Progarchives, the progressive rock ultimate discography

SEEPIA

Portal

Tech/Extreme Prog Metal


From Progarchives.com, the ultimate progressive rock music website

Portal Seepia album cover
3.89 | 18 ratings | 3 reviews | 11% 5 stars

Write a review

Buy PORTAL Music
from Progarchives.com partners
Studio Album, released in 2003

Songs / Tracks Listing

1. Glumurphonel (5:08)
2. Vessel of Balon (2:43)
3. Tempus Fugit (4:21)
4. Sunken (3:13)
5. Atmosblisters (4:13)
6. Transcending a Mere Multiverse (3:05)
7. Antiquate (2:45)
8. The EndMills (6:42)

Total Time 32:10

Line-up / Musicians

- The Curator / vocals
- Horror Illogium / lead guitar
- Aphotic Mote / rhythm guitar
- Werm / bass
- Mephitic / drums

Releases information

Full-length, Black Talon Media
2003

Thanks to J-Man for the addition
and to projeKct for the last updates
Edit this entry

Buy PORTAL Seepia Music



PORTAL Seepia ratings distribution


3.89
(18 ratings)
Essential: a masterpiece of progressive rock music(11%)
11%
Excellent addition to any prog rock music collection(61%)
61%
Good, but non-essential (6%)
6%
Collectors/fans only (17%)
17%
Poor. Only for completionists (6%)
6%

PORTAL Seepia reviews


Showing all collaborators reviews and last reviews preview | Show all reviews/ratings

Collaborators/Experts Reviews

Review by Prog Sothoth
COLLABORATOR Honorary Collaborator
4 stars I can safely say that none of these songs will ever be used in a Volvo or a Gap television ad. If you're not a death metal fan, this is actually a good album to own if for no other reason than to play it to death metal fans just to hear them say things about the music that you and most of the world say concerning death metal in general. To say this album is a difficult listen is like saying Victoria Beckham is a velociraptor in disguise. That's just how it is. This may be one of the most entertaining extreme albums I've ever heard.

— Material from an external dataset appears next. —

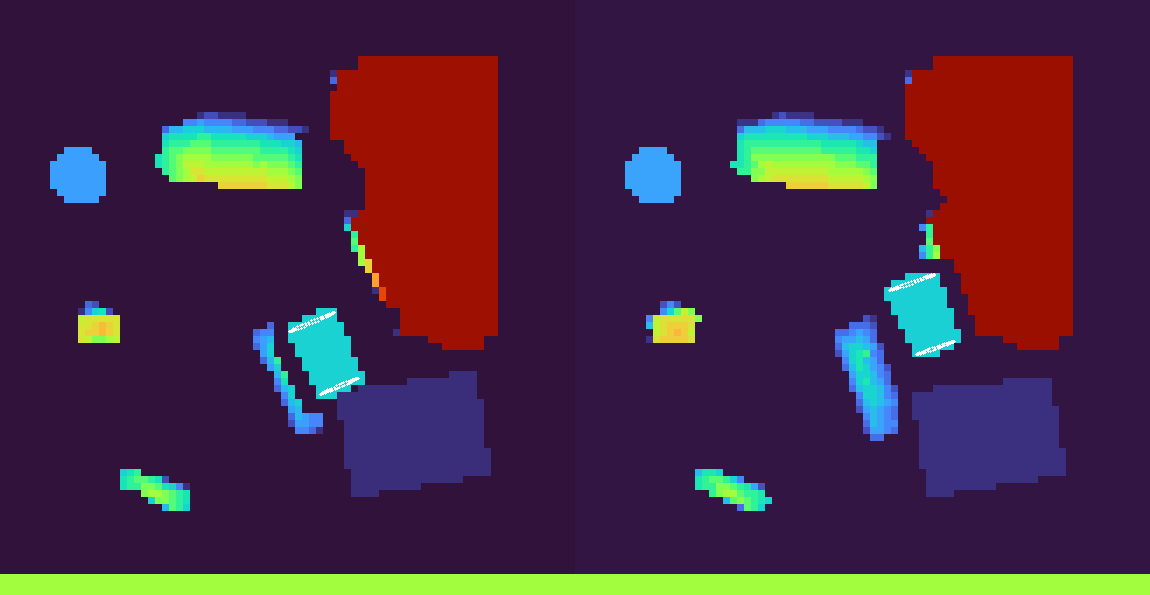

The overall impression one would get from a first listen would be a swirling miasma of unusual and brutal chaos interspersed with morbid creepy ambience. It has all the elements of death metal: distorted down-tuned guitars, bass, a drummer on speed, cocaine and Turkish espresso, and guttural roars for vocals. Thing is, what Portal does with these blueprints is throw them all in a nuclear blender, stir in a darker sense of atmosphere and a few spoonfuls of gloomy soundscapes, and carefully pour the results into eight wine glasses. The result is Seepia. It's delicious to the few and the proud, and a great way to clear the house of unwanted guests. It's also quite technical without being a blatant showcase of virtuosity due to the chaotic wall of sound, and it's even further removed from grindcore than death metal, although there's maybe a bit of black metal seeping through on a purely aesthetic level. The lyrics, when actually read, veer towards the Lovecraftian in nature, which adds to the final package.

The production here is a notable factor that personally elevates this album above their other efforts. The music is ridiculously chaotic, but thanks to the lack of reverb on the guitar tracks, there are plenty of instances where the horrifyingly bizarre and fast melodies rear their mottled heads to fry the brains of the listener. When the guitars do play chords on the heavier strings, they are so down-tuned they sometimes sound like a school of sharks devouring Captain Crunch (the cereal and the pirate). At other times, lower chords are dismissed in favor of weird atonal high note patterns and tremolo riffing. "Transcending a Mere Multiverse" has a multitude of decipherable musical moments showcasing the dual guitars playing some of the weirdest note patterns in sync that I've heard, even on an avant garde scale. There are no pretty arpeggios to be found anywhere near this creation. "Vessel" of Balon is notable since it's the only track to even remotely flirt with more conventional death metal, if briefly near the song's end.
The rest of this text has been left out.